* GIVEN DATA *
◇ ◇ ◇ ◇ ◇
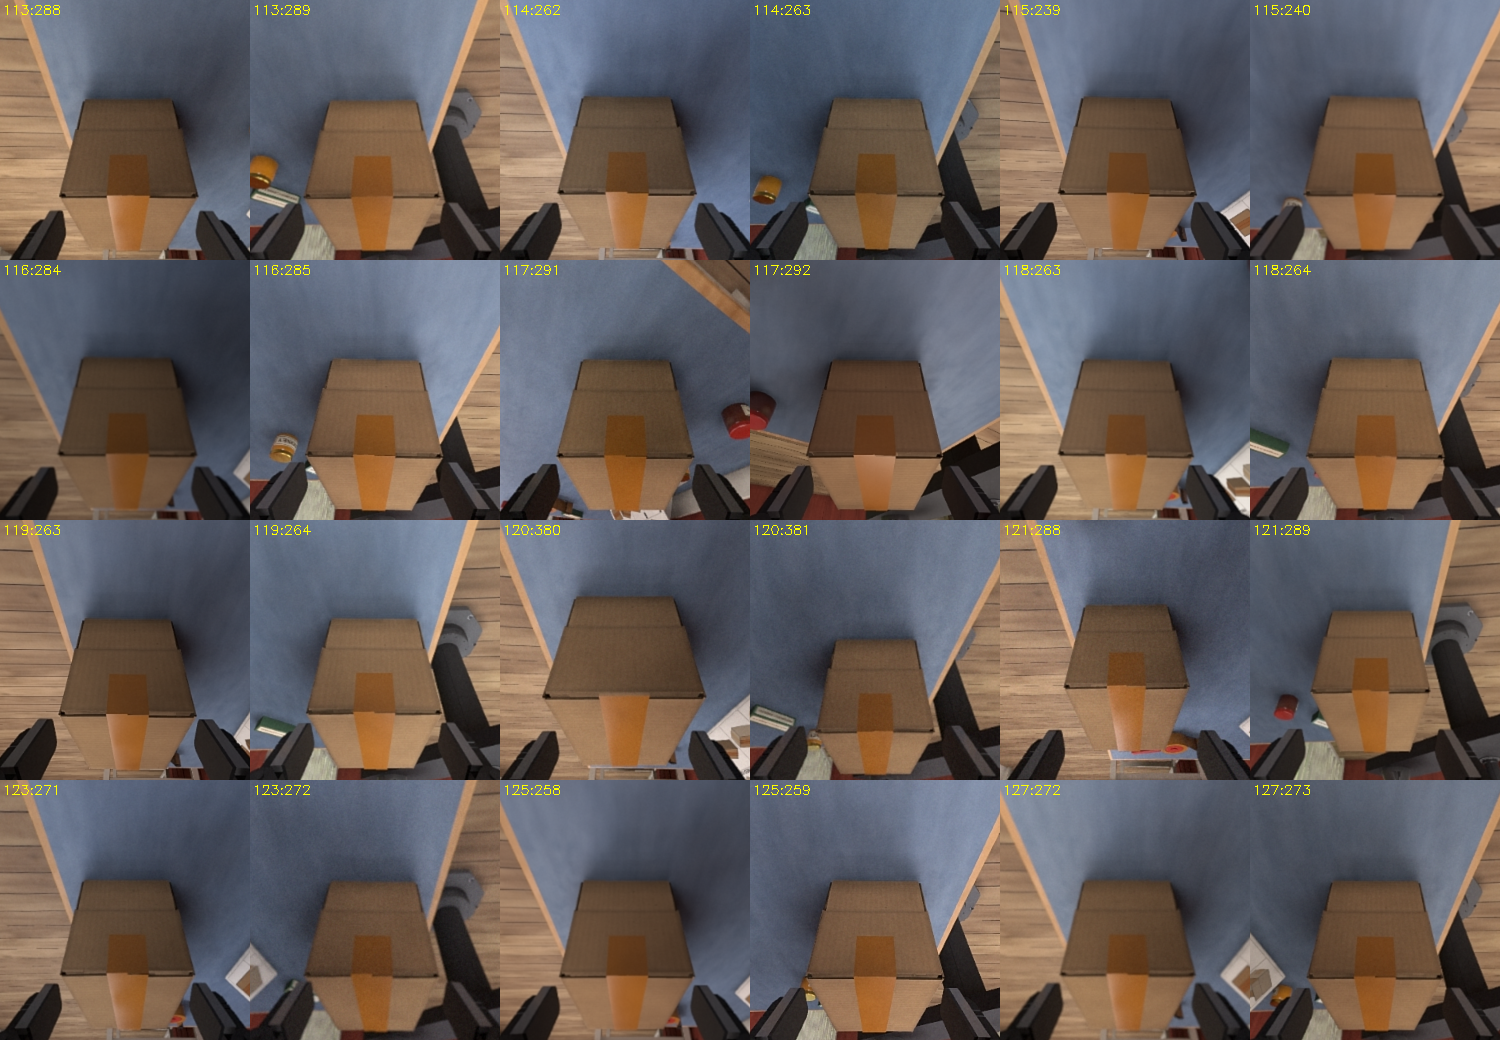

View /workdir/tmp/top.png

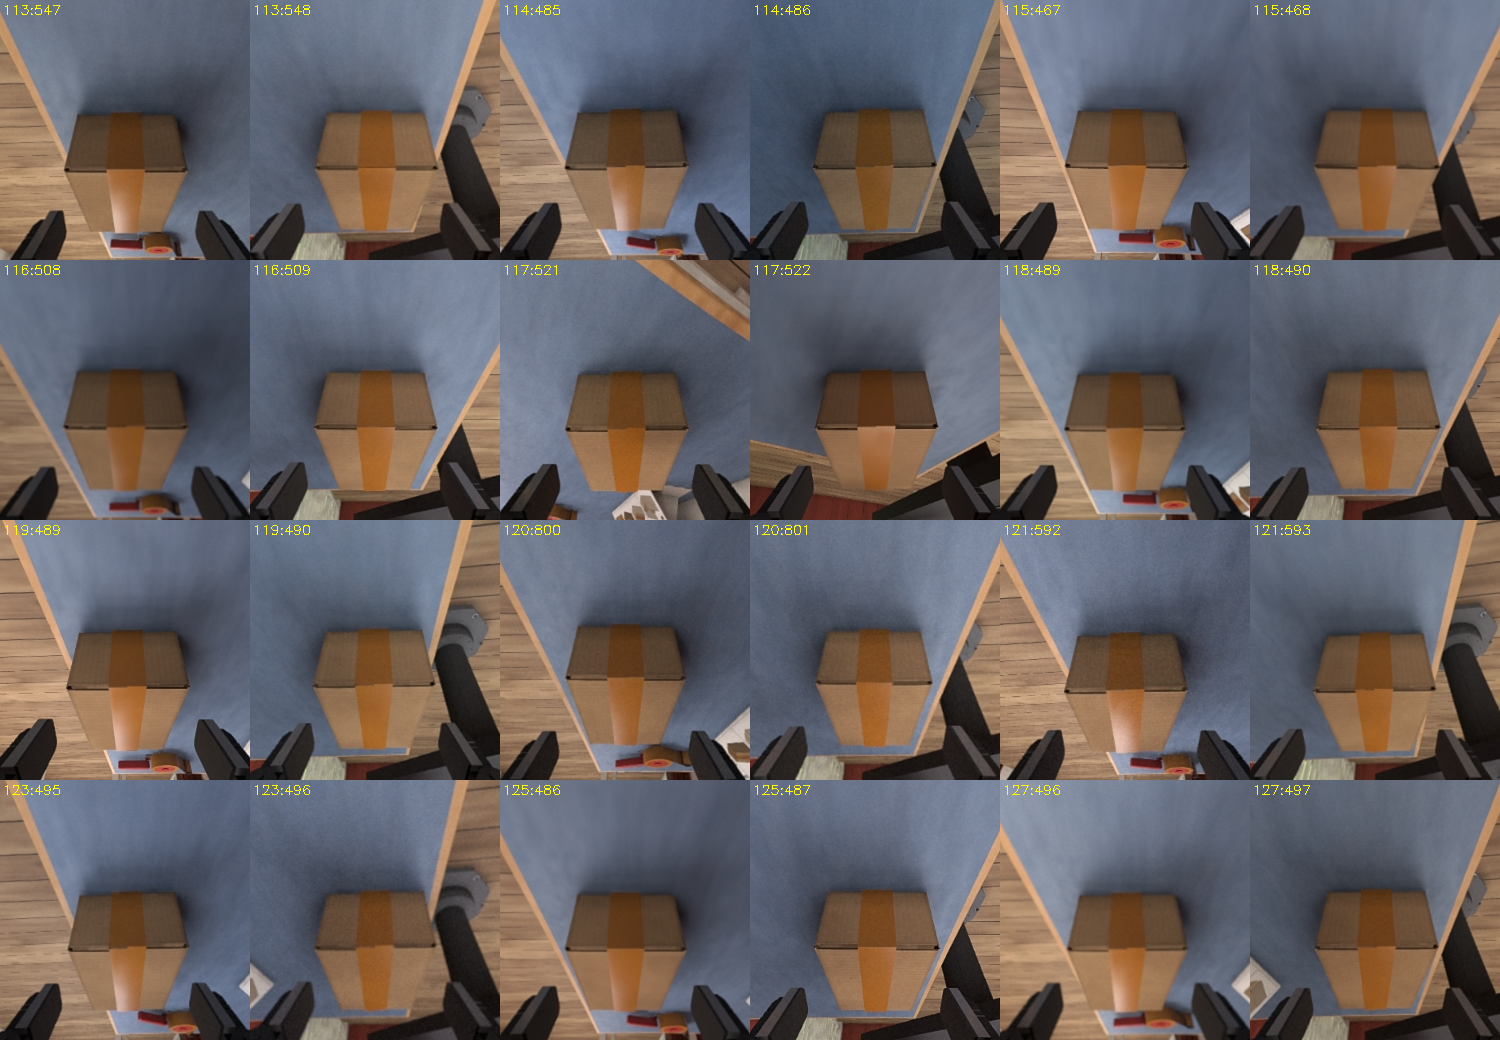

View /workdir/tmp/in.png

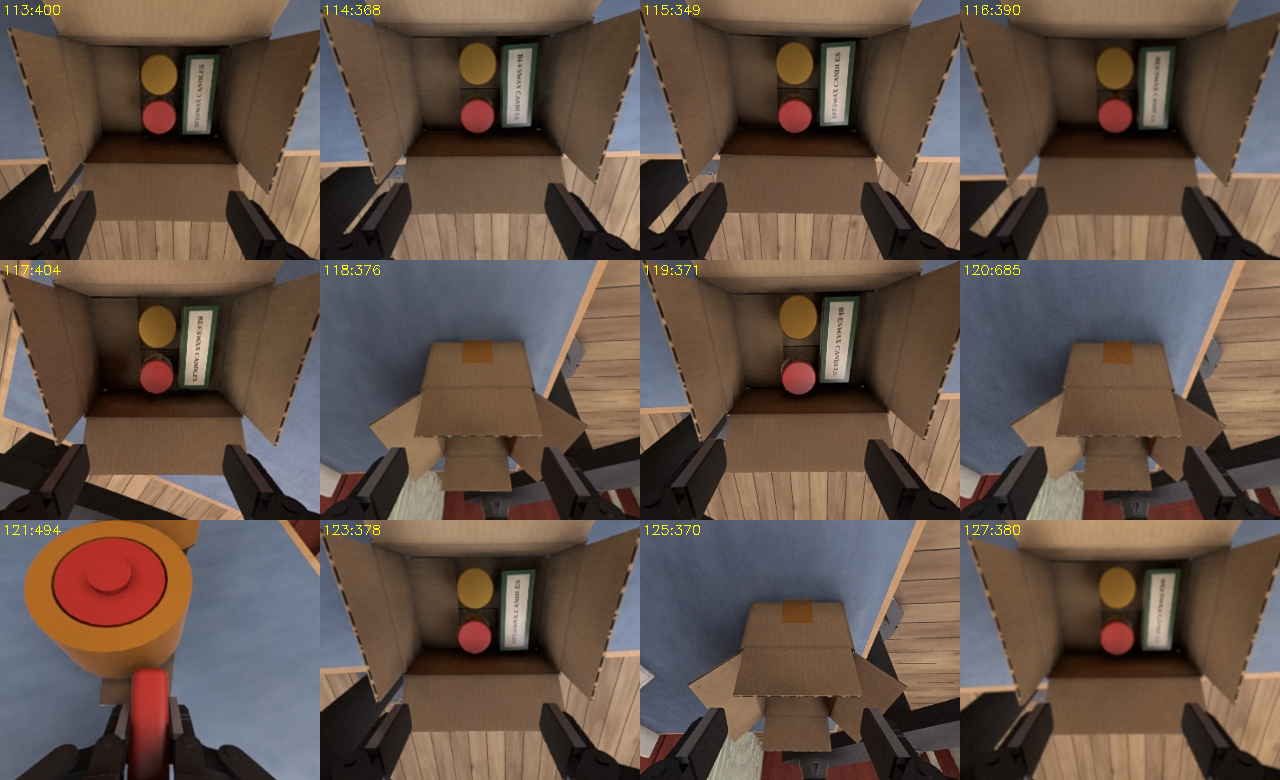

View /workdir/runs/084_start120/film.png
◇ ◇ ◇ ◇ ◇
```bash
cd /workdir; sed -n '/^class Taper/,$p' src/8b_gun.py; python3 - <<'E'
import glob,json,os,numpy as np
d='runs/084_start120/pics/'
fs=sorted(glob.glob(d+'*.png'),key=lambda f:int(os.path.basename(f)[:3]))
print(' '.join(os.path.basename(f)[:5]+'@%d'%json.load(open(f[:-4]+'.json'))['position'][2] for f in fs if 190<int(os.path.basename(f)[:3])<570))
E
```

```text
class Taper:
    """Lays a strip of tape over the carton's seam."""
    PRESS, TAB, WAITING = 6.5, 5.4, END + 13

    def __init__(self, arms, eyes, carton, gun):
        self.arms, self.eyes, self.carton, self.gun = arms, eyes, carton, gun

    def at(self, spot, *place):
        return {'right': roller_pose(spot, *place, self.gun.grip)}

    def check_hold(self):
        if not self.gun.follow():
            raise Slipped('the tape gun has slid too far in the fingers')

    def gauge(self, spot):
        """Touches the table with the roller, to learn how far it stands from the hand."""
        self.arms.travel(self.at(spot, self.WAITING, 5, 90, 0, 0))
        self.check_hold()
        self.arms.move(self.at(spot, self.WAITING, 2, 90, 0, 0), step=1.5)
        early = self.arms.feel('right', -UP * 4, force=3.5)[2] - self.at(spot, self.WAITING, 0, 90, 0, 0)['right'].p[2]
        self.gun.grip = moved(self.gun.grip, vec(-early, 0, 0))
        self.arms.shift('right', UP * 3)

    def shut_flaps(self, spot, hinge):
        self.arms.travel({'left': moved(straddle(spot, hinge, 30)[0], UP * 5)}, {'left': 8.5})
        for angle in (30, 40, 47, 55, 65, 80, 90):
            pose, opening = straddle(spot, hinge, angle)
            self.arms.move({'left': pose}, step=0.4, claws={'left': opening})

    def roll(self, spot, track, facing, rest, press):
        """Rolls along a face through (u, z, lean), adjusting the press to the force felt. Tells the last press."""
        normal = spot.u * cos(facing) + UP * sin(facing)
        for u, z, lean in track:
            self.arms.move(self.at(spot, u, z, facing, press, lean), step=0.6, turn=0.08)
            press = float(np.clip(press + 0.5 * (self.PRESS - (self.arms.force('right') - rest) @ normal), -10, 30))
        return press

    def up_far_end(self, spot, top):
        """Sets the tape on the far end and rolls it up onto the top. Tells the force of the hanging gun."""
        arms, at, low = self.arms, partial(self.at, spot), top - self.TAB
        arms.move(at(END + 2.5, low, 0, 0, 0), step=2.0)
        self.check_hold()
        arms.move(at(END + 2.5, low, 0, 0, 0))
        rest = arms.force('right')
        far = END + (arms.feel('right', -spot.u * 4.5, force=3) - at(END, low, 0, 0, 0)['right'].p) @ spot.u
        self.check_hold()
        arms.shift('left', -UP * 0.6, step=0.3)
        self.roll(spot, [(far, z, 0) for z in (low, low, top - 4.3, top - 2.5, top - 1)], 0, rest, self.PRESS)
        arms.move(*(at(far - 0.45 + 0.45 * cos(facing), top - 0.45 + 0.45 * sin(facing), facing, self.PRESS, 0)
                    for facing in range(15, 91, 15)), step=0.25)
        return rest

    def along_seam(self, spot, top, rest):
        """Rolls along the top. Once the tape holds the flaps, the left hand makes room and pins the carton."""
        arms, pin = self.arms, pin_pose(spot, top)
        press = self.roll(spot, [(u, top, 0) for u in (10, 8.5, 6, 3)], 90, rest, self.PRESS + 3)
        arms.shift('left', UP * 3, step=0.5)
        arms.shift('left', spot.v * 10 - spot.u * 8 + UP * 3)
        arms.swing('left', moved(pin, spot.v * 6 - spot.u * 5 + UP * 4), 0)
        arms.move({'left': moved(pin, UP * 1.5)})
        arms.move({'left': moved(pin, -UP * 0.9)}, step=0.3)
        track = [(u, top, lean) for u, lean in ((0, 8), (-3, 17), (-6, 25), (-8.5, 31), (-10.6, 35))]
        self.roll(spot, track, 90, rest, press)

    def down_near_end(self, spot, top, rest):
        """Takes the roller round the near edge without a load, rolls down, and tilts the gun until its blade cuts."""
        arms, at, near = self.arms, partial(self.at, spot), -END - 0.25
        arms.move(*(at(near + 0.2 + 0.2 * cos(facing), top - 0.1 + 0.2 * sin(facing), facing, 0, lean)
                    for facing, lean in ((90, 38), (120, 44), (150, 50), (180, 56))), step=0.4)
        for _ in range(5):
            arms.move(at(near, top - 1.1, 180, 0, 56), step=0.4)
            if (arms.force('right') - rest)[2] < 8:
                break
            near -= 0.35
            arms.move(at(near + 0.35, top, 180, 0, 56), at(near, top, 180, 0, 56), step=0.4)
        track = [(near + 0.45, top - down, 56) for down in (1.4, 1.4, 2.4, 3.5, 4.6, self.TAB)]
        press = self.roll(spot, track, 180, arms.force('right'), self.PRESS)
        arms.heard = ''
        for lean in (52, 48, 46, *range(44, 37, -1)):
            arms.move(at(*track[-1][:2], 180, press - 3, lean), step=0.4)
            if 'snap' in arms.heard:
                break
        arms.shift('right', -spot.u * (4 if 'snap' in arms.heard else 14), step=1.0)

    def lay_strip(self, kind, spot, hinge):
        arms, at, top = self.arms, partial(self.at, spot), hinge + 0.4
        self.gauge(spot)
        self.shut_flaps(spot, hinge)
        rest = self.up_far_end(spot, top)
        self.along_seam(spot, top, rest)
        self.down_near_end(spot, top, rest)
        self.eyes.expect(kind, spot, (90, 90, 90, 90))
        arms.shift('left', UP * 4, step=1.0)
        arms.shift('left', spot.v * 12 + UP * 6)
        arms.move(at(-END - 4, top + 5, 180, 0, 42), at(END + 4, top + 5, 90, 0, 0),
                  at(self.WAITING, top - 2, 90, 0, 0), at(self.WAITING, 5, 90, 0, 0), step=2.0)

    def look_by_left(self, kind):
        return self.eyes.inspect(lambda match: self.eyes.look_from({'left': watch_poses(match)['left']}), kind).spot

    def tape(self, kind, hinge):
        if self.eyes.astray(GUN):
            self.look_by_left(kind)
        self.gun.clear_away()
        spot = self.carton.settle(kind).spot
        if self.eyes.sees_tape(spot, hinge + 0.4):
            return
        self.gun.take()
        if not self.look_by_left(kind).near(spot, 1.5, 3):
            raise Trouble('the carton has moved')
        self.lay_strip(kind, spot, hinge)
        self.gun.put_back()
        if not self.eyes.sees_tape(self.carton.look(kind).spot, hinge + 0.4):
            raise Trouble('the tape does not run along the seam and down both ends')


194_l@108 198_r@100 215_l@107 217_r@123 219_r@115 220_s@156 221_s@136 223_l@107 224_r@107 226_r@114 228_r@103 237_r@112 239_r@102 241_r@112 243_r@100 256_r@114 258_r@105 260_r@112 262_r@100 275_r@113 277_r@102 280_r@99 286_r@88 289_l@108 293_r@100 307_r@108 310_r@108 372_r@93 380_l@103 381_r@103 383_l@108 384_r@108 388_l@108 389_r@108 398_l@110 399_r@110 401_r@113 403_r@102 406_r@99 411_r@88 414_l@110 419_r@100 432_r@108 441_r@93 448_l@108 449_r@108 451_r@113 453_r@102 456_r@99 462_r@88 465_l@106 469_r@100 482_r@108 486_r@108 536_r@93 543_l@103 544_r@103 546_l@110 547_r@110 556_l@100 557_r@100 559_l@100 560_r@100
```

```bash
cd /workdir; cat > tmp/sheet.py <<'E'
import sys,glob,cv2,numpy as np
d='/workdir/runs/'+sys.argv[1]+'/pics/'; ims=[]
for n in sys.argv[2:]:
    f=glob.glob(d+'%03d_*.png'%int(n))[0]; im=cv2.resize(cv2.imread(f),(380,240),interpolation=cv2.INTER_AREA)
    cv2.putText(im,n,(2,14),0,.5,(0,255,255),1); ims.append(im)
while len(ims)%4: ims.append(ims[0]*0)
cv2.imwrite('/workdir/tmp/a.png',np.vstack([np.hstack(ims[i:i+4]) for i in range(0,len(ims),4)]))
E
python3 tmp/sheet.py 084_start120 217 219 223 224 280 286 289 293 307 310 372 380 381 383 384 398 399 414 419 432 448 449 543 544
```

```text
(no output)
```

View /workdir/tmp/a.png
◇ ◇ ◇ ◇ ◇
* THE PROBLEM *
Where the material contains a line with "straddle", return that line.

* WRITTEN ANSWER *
        self.arms.travel({'left': moved(straddle(spot, hinge, 30)[0], UP * 5)}, {'left': 8.5})
            pose, opening = straddle(spot, hinge, angle)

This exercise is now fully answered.